Notable author and artist archives include:
- Thomas Hardy
- Elisabeth Frink
- Sylvia Townsend Warner and Valentine Ackland
- William Barnes
- Reynolds Stone
- Mary Spencer Watson
- John Makepeace

Business archives include:
- Poole Pottery
- Gundry of Bridport, rope makers
- Stewards of Ferndown, plantsmen and garden centre
- Eldridge Pope of Dorchester, brewers
- Cosens of Weymouth, paddle steamer operator
- Beales Department Stores
- Bournemouth Transport Limited/Yellow Buses

Family and estate collections include:
- Bankes family of Kingston Lacy, including the travel papers of William John Bankes
- Fox-Strangways family, Earls of Ilchester
- Weld family of Lulworth Castle

Additionally it holds two library collections. The first is the Local Studies Library, which includes books, magazines and journals on the history of the county on the region. The other is the Dorset Authors Collection – books by (and about) Dorset writers including Thomas Hardy, William Barnes and the Powys brothers.

==Services==

The Dorset History Centre is open 9am - 5pm Wednesday to Friday and 9am - 4:30pm every first Saturday of the month. There is a by appointment search room for requesting and viewing original documents, a microfilm room, library and study areas and computers for public use.

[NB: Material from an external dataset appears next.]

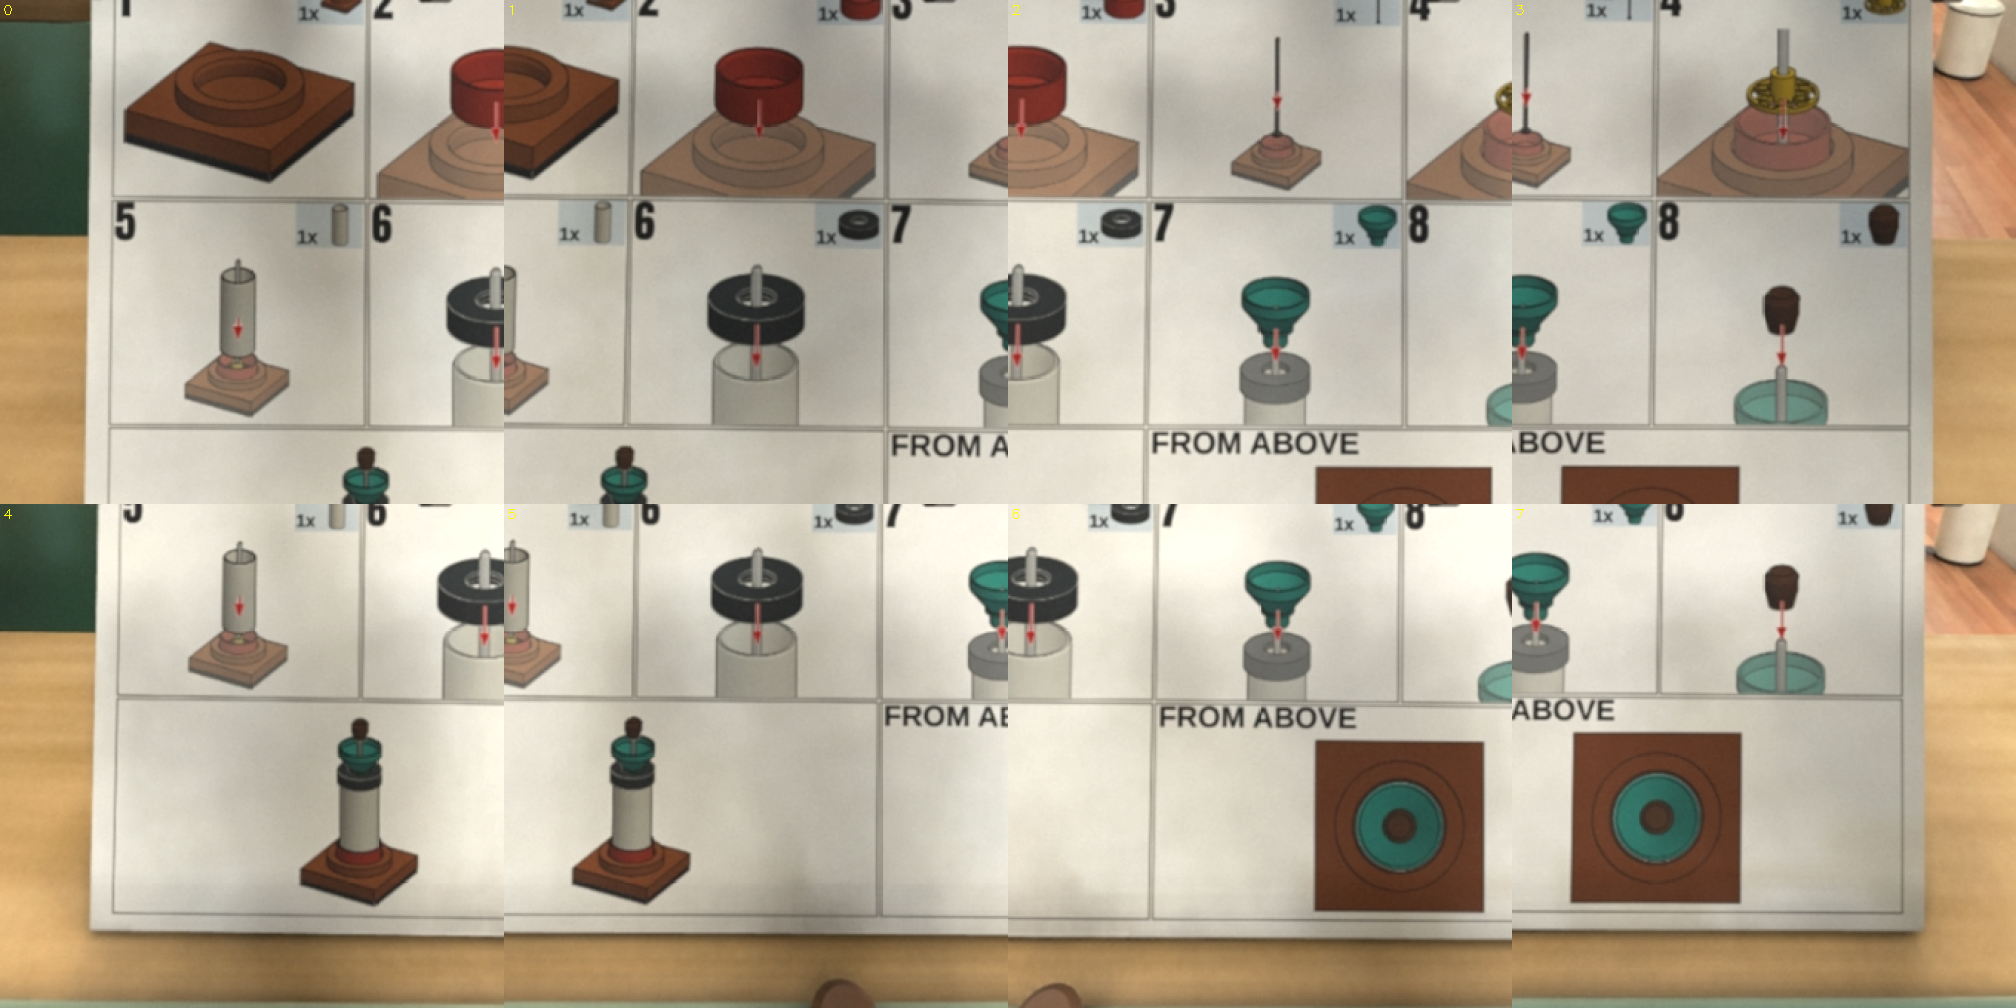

The Dorset History Centre was one of the first archive services to go into partnership with a commercial organisation in order to digitise a significant percentage of its records and make these available online. The first set of Dorset records were released by Ancestry.com in summer 2011.

Aside from its enquiry service, the History Centre also offer talks and group visits, learning sessions for schools or further and higher education bodies, copying of documents and a paid research service for people unable to visit in person. The History Centre also has a conservation lab which supports its preservation objectives.